As some of the commentors have pointed out, there is no universal 1:1 mapping between mimetypes and file extensions... Some mimetypes have more than one possible extension, many extensions are shared by multiple mimetypes, and some mimetypes have no extension.
Wherever possible, you're much better off storing the mimetype and using that going forward, and forgetting about the extension.
That said, if you do want to get the most common file extension for a given mimetype, then Tika is a good way to go. Apache Tika has a very large set of mimetypes it knows about, and for many of these it also knows mime magic for detection, common extensions, descriptions etc.

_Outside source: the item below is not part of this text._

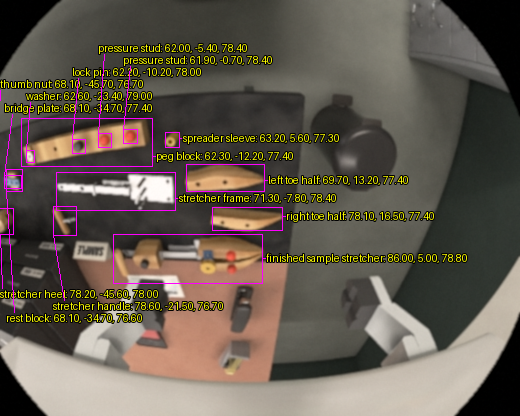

If you want to get the most common extension for a JPEG file, then as shown in this Apache Tika unit test you just need to do something like:
MimeTypes allTypes = MimeTypes.getDefaultMimeTypes();
MimeType jpeg = allTypes.forName("image/jpeg");
String jpegExt = jpeg.getExtension(); // .jpg
assertEquals(".jpg", jpeg.getExtension());
The key thing is that you need to load up the xml file that's bundled in the Tika jar to get the definitions of all the mimetypes. If you might be dealing with custom mimetypes too, then Tika supports those, and change line one to be:
TikaConfig config = TikaConfig.getDefaultConfig();
MimeTypes allTypes = config.getMimeRepository();
By using the TikaConfig method to get the MimeTypes, Tika will also check your classpath for custom mimetype defintions, and include those too.